Jakarta, Sonora.ID - Ternyata kini konsep Environmental, Social, and Governance (ESG) telah menjadi perhatian utama di dunia bisnis dan investasi. ESG tidak lagi dianggap sebagai elemen sekunder, melainkan sebagai faktor kunci dalam menilai kinerja dan keberlanjutan perusahaan.
Konsep ini pun telah diadopsi oleh PT Bursa Efek Indonesia (BEI) untuk mendorong praktik bisnis yang lebih bertanggung jawab.
"ESG menjadi kerangka kerja yang digunakan untuk mengevaluasi kinerja perusahaan berdasarkan tiga pilar utama," sebut Direktur Pengembangan BEI Jeffrey Hendrik dalam siaran persnya, Senin (21/10/2024).
Pertama, environmental (lingkungan) yang berfokus pada dampak operasi perusahaan terhadap lingkungan, seperti emisi karbon, penggunaan energi, dan pengelolaan limbah.

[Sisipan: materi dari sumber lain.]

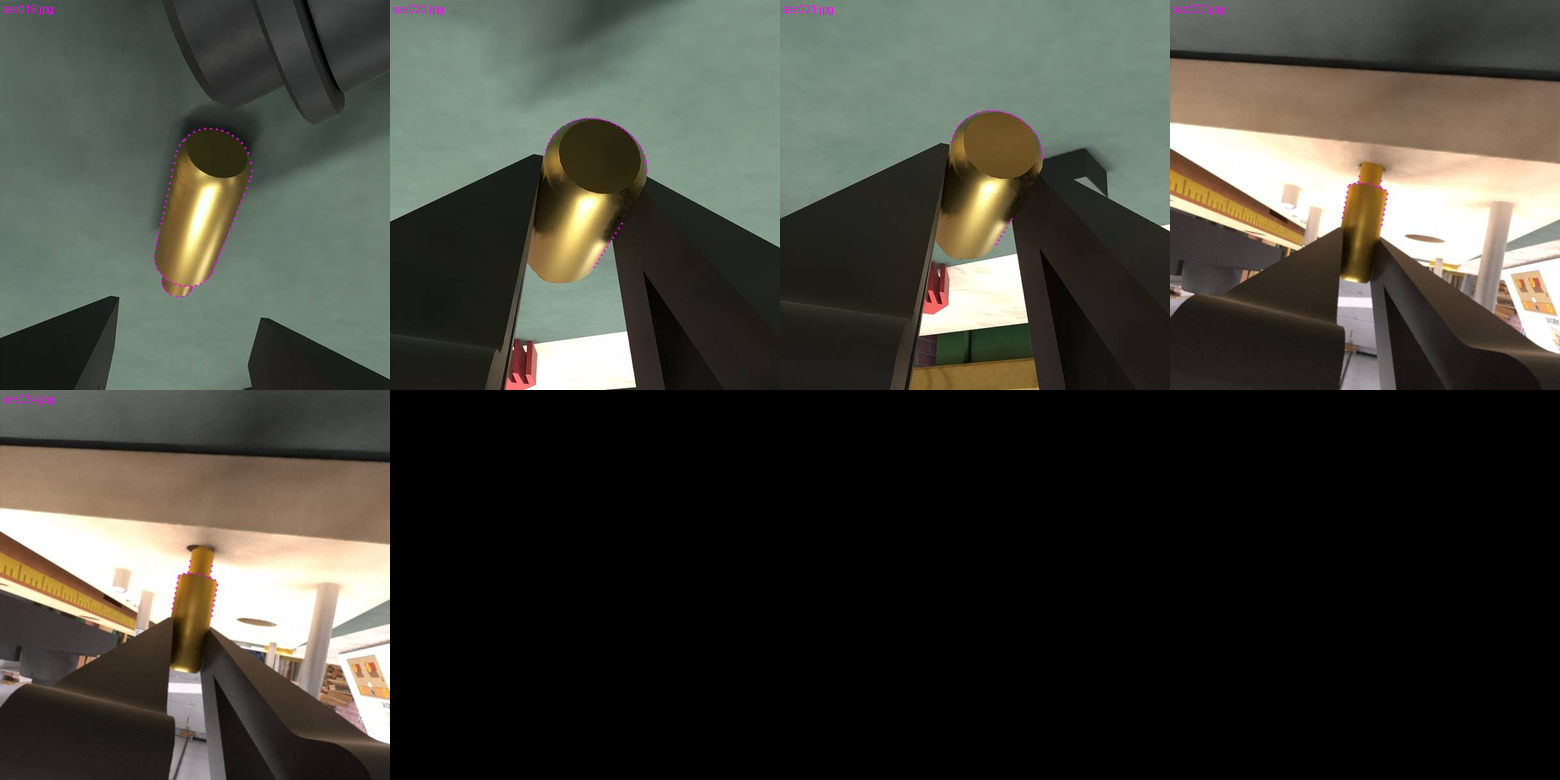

Kedua, social (sosial) yang berhubungan dengan tanggung jawab sosial perusahaan terhadap komunitas dan tenaga kerja, seperti hak asasi manusia, kondisi kerja, dan dampak sosial produk atau layanan yang dihasilkan. Ketiga, governance (tata kelola) yaitu menilai praktik tata kelola perusahaan, termasuk transparansi, etika bisnis, dan manajemen risiko.
Jeffrey mengungkapkan, perusahaan yang memenuhi standar ESG dianggap lebih berkelanjutan dan bertanggung jawab, yang pada akhirnya dapat meningkatkan reputasi, kepercayaan investor, serta akses ke modal.
Baca Juga: Jokowi Pulang ke Solo, Pedagang Jual Pernak-pernik Bertema Presiden
Diketahui tahun 2020 lalu, BEI meluncurkan Indeks ESG Leaders IDX, yang berfokus pada perusahaan-perusahaan yang telah mengadopsi praktik terbaik ESG.
"Indeks ini memberikan panduan bagi investor yang ingin berinvestasi di perusahaan yang menunjukkan komitmen terhadap keberlanjutan," kata Jeffrey.
Selain itu, BEI juga bekerja sama dengan berbagai lembaga untuk menyediakan pelatihan dan panduan bagi emiten dalam hal pelaporan ESG, karena pelaporan ESG yang transparan memungkinkan investor untuk lebih mudah mengevaluasi kinerja perusahaan dari perspektif keberlanjutan.
Diungkapkan, sejarah konsep ESG bermula pada tahun 1987, yang merupakan tonggak penting dalam perkembangan gagasan keberlanjutan. Pada momen tersebut, Laporan Brundtland yang secara resmi berjudul "Our Common Future," diterbitkan oleh Komisi Dunia untuk Lingkungan dan Pembangunan (WCED) yang dipimpin oleh Gro Harlem Brundtland, mantan Perdana Menteri Norwegia.